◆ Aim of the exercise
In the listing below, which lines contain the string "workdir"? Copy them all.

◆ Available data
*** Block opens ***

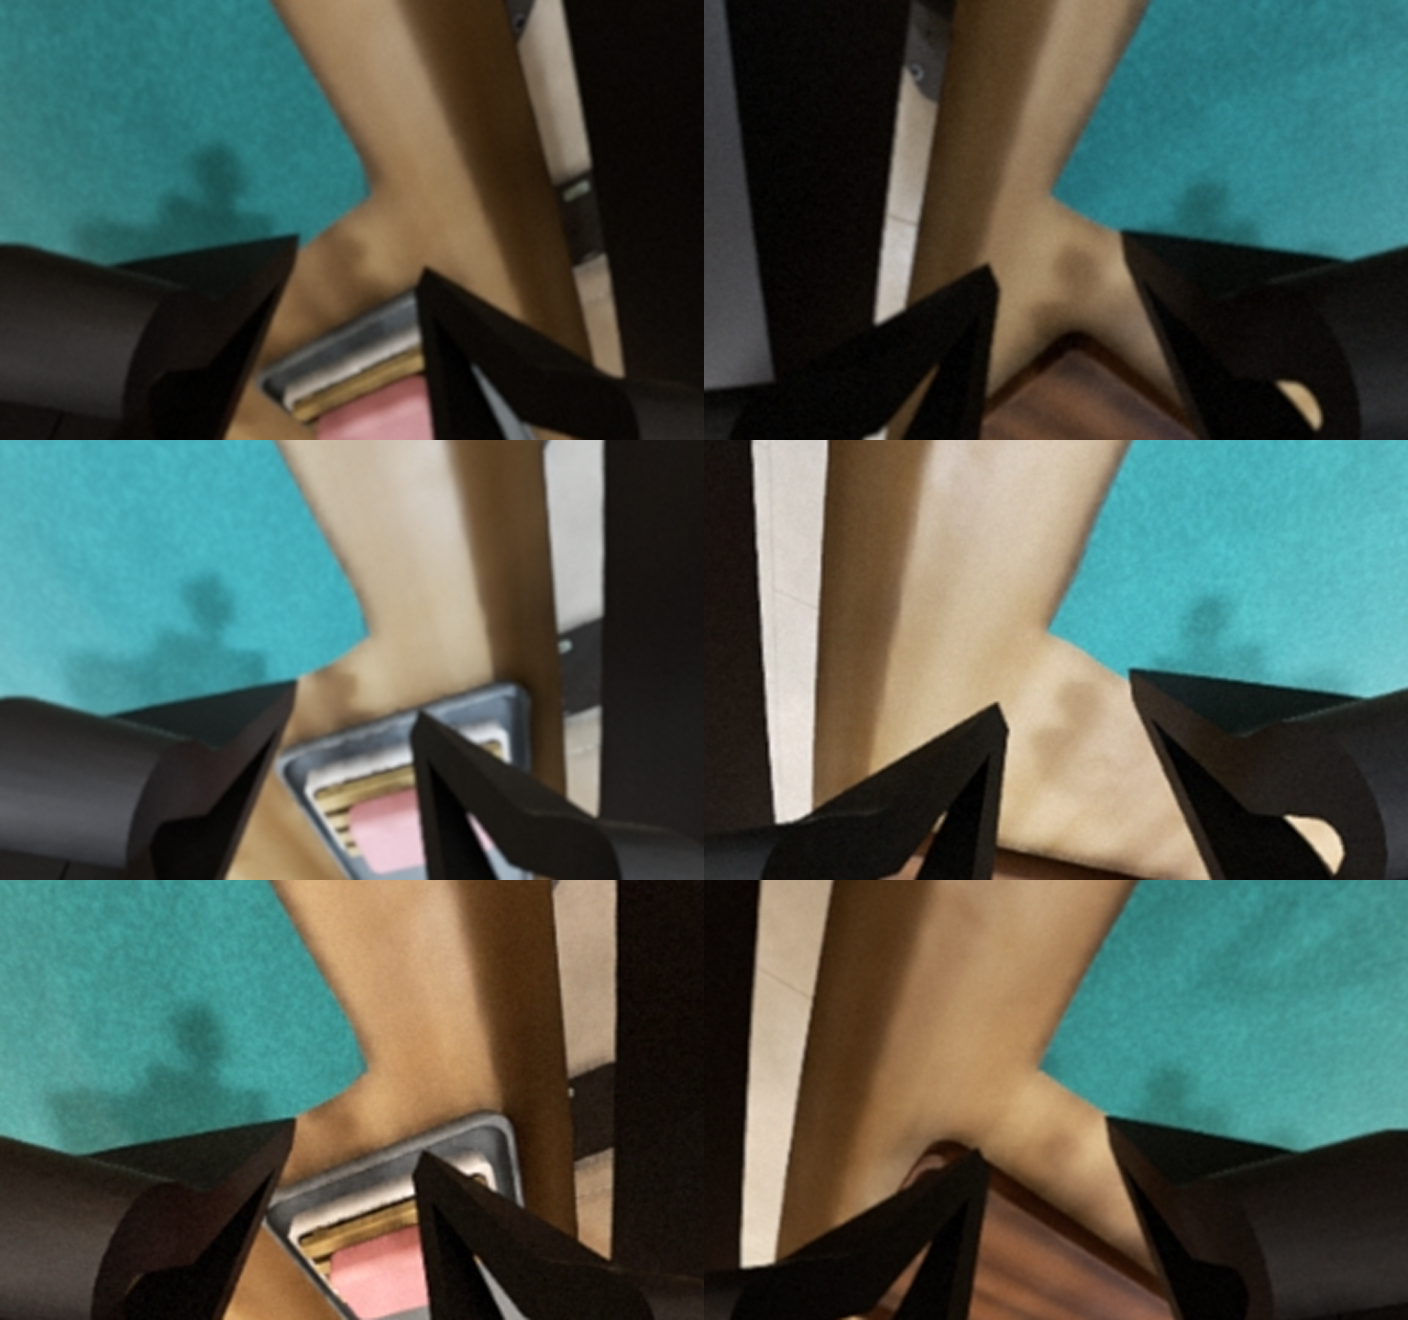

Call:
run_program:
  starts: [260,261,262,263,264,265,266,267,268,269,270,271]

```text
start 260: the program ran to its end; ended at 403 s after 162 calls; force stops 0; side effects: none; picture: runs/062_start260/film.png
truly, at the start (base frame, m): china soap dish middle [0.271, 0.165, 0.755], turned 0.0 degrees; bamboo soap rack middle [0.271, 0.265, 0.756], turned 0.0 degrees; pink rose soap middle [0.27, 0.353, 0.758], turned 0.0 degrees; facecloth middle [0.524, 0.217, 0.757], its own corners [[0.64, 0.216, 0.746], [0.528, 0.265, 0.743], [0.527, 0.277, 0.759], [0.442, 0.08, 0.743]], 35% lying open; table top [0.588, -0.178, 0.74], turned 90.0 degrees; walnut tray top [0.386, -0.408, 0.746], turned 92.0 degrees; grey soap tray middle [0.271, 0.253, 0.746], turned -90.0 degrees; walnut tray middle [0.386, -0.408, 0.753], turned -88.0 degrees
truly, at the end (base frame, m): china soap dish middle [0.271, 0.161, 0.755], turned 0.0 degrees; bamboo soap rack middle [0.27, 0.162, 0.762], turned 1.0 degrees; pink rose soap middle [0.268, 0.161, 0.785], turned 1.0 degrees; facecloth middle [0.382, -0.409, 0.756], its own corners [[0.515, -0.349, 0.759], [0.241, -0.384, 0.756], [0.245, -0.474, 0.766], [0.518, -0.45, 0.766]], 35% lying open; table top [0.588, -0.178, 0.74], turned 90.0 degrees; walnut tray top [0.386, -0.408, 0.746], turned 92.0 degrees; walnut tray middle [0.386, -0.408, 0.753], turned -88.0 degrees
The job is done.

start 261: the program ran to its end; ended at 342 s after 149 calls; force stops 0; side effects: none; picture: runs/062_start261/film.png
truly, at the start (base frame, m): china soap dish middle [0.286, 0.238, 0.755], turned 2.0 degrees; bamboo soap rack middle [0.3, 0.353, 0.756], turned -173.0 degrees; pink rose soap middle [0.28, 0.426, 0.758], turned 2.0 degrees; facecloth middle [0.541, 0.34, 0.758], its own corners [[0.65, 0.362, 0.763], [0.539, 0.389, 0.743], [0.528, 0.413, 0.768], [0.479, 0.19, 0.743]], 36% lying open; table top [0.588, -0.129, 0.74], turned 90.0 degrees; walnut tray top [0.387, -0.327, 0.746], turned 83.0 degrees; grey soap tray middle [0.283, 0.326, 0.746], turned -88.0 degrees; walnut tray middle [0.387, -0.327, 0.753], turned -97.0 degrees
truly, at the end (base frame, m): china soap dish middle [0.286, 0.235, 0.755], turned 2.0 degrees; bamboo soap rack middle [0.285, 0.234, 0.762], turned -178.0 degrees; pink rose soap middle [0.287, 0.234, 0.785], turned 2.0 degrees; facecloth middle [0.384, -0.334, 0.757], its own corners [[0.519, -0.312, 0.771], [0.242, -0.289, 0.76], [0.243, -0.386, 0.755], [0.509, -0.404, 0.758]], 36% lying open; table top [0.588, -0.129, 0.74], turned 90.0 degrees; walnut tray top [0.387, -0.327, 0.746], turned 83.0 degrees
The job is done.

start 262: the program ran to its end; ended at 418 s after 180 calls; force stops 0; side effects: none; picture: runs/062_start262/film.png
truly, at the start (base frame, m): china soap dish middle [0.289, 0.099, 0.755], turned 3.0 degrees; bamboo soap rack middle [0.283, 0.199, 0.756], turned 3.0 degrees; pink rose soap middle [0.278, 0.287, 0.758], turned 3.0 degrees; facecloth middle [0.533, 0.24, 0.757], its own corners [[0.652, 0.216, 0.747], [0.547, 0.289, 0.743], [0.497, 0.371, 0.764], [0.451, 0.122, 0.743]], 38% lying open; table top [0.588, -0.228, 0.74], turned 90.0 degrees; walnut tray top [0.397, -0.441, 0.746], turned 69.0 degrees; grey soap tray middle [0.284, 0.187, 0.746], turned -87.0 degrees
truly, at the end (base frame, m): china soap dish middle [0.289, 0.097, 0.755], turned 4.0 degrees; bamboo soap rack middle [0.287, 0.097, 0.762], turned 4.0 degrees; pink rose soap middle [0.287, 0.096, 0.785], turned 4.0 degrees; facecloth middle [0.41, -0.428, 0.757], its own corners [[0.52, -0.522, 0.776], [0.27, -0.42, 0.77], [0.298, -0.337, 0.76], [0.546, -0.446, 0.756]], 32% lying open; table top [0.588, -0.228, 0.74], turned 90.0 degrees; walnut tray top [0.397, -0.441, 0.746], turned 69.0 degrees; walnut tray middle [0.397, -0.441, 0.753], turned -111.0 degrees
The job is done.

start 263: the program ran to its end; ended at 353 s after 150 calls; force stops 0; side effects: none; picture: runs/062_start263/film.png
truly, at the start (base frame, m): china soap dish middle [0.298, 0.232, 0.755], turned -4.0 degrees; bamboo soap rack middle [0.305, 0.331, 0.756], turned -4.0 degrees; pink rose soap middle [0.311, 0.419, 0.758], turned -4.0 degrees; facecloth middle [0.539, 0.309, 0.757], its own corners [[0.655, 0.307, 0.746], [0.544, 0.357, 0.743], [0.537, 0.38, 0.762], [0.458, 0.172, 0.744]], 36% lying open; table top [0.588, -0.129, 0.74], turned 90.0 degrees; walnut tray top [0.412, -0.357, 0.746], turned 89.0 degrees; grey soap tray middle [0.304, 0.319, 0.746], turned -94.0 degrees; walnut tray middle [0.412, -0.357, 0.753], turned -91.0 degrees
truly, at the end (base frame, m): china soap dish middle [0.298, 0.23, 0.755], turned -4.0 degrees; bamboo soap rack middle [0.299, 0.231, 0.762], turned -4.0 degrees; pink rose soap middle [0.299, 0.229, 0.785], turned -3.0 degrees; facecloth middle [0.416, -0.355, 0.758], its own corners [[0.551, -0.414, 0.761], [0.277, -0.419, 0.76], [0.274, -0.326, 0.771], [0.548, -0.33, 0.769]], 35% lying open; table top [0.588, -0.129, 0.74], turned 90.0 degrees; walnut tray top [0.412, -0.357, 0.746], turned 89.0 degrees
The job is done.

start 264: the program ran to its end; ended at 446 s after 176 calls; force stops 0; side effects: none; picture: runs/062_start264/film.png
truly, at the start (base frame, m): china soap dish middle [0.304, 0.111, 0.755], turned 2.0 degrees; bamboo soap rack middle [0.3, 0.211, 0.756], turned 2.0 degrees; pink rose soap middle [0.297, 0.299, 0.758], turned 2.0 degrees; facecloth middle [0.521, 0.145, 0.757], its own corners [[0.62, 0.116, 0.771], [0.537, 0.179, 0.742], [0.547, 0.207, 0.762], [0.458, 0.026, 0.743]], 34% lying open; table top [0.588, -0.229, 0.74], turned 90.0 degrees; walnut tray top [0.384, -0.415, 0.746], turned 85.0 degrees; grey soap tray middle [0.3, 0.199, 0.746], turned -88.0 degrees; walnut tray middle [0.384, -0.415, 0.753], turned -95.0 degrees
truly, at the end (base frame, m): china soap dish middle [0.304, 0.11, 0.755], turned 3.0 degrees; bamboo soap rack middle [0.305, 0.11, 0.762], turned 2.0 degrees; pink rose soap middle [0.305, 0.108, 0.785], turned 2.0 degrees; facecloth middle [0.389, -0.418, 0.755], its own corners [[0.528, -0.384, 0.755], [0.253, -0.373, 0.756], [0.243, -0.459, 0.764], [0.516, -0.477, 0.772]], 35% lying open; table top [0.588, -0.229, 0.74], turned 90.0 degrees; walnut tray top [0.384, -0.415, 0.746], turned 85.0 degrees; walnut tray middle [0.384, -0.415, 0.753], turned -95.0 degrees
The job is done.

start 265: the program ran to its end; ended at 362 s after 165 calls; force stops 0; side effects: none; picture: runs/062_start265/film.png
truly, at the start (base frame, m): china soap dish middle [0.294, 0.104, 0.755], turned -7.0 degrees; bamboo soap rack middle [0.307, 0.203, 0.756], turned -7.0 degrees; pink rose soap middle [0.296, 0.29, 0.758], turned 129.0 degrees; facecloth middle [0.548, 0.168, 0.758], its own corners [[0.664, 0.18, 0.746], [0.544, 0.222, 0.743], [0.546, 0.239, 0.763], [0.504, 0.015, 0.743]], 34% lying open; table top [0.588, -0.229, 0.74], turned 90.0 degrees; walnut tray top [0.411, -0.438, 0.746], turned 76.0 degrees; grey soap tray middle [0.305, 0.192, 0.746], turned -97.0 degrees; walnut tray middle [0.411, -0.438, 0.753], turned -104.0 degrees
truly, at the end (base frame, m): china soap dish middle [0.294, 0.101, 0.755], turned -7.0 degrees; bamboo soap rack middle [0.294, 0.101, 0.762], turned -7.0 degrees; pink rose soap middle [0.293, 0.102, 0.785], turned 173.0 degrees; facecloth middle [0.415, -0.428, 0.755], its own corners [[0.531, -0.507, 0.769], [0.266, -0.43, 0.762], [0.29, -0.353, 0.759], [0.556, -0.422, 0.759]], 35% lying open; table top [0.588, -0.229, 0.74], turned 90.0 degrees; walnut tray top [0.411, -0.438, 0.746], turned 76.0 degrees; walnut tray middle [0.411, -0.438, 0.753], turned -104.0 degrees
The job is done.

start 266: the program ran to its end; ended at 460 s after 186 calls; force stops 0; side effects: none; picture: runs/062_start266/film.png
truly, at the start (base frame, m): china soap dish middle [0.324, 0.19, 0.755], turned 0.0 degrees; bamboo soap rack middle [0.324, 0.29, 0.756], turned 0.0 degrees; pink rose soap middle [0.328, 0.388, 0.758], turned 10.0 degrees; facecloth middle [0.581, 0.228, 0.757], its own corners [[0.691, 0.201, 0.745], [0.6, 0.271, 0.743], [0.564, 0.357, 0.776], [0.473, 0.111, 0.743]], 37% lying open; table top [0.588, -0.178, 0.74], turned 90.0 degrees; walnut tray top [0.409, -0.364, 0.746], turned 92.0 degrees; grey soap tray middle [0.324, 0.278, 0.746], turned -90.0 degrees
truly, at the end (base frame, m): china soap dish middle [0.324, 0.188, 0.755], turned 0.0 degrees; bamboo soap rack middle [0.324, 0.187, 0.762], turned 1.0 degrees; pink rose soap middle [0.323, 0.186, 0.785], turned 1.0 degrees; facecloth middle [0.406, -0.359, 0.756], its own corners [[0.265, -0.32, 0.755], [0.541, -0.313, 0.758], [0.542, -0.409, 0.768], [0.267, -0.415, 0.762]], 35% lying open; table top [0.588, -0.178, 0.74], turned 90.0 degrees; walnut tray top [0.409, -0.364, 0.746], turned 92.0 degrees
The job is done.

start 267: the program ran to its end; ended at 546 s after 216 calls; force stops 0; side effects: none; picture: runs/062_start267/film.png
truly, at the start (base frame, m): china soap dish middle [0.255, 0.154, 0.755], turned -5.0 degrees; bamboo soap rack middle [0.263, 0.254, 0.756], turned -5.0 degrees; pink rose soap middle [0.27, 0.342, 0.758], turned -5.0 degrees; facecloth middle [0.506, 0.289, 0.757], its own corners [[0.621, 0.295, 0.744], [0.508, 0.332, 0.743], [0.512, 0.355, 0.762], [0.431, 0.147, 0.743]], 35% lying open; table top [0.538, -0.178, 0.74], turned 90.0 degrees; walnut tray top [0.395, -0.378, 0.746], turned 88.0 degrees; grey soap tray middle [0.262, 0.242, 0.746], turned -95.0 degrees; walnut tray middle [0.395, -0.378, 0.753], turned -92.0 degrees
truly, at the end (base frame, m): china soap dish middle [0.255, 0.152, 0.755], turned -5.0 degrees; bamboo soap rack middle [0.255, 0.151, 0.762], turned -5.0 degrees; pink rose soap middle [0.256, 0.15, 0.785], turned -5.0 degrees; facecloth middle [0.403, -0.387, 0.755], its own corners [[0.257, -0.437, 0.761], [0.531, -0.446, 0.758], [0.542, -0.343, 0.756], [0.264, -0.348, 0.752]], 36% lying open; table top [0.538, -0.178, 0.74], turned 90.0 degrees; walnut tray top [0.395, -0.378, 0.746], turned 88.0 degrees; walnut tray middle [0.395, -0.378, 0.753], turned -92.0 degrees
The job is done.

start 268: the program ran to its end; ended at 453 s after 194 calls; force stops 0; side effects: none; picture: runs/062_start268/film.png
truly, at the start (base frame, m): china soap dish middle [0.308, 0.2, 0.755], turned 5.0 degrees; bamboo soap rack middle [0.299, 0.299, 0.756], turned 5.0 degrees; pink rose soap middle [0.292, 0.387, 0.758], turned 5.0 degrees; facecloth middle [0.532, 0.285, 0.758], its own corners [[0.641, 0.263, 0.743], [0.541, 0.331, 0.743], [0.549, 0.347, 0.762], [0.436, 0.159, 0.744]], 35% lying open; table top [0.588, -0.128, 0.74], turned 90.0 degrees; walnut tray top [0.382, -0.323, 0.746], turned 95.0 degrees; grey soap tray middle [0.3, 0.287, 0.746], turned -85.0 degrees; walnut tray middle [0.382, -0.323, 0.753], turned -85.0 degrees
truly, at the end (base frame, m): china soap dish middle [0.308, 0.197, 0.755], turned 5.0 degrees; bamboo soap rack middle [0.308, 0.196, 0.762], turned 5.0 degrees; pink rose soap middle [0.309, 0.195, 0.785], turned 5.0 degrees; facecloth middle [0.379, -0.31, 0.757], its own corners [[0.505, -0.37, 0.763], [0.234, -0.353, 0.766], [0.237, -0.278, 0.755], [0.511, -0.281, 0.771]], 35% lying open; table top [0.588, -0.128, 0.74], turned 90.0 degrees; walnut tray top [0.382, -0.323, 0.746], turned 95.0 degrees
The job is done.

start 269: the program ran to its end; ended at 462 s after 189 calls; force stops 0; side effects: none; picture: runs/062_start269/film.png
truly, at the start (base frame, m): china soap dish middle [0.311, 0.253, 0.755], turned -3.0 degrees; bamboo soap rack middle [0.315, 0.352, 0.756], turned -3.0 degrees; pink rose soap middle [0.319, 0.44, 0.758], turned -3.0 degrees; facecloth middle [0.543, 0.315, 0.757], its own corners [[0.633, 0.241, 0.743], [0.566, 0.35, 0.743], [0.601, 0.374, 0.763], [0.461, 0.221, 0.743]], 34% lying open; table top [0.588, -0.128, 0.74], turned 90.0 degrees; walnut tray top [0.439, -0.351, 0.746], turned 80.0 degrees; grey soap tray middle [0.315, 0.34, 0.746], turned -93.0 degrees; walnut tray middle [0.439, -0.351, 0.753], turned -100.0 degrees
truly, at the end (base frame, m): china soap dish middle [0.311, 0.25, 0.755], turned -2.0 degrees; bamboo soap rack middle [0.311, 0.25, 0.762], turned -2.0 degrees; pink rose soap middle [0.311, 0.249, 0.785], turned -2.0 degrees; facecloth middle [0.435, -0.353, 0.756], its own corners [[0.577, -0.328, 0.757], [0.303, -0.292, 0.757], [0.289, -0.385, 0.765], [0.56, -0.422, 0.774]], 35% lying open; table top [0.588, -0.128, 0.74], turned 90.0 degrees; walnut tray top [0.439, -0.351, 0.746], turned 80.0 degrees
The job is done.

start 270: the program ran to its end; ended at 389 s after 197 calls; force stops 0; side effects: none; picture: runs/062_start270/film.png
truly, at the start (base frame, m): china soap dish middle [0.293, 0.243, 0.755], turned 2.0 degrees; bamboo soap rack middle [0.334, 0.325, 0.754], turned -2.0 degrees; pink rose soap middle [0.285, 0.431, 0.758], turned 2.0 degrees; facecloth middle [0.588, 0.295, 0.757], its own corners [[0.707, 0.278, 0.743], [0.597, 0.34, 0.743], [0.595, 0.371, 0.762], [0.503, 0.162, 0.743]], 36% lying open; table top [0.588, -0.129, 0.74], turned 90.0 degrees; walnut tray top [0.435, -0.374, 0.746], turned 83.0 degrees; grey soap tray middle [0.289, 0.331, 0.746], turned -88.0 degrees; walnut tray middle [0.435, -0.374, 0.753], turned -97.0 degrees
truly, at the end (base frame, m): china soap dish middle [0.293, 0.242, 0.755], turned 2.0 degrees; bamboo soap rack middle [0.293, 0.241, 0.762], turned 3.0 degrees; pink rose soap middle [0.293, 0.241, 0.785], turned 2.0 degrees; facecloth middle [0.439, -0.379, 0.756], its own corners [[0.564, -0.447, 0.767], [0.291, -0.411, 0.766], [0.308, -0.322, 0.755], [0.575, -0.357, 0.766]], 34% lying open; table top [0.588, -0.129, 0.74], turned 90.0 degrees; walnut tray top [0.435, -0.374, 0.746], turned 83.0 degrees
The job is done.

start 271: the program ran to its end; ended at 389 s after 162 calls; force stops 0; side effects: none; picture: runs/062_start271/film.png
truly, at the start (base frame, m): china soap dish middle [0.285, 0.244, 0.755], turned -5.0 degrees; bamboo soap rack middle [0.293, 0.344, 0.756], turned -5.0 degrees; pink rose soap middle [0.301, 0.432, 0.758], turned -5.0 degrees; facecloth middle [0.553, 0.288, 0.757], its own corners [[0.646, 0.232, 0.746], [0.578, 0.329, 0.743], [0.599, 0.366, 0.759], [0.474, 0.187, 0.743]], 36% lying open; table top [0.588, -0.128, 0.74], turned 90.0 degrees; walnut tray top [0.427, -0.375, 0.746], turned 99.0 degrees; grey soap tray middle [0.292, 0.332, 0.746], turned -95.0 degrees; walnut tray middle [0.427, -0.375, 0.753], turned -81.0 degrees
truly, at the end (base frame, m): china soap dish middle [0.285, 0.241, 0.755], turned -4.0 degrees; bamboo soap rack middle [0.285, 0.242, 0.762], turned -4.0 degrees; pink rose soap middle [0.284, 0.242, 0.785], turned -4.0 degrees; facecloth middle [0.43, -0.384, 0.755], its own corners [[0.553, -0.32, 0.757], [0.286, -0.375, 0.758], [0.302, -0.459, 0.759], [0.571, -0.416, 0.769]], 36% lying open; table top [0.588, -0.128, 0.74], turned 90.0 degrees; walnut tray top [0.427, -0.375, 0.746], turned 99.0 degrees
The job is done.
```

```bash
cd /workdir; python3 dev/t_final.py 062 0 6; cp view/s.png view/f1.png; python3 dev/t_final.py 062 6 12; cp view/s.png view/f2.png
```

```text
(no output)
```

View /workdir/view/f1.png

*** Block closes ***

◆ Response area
cd /workdir; python3 dev/t_final.py 062 0 6; cp view/s.png view/f1.png; python3 dev/t_final.py 062 6 12; cp view/s.png view/f2.png
View /workdir/view/f1.png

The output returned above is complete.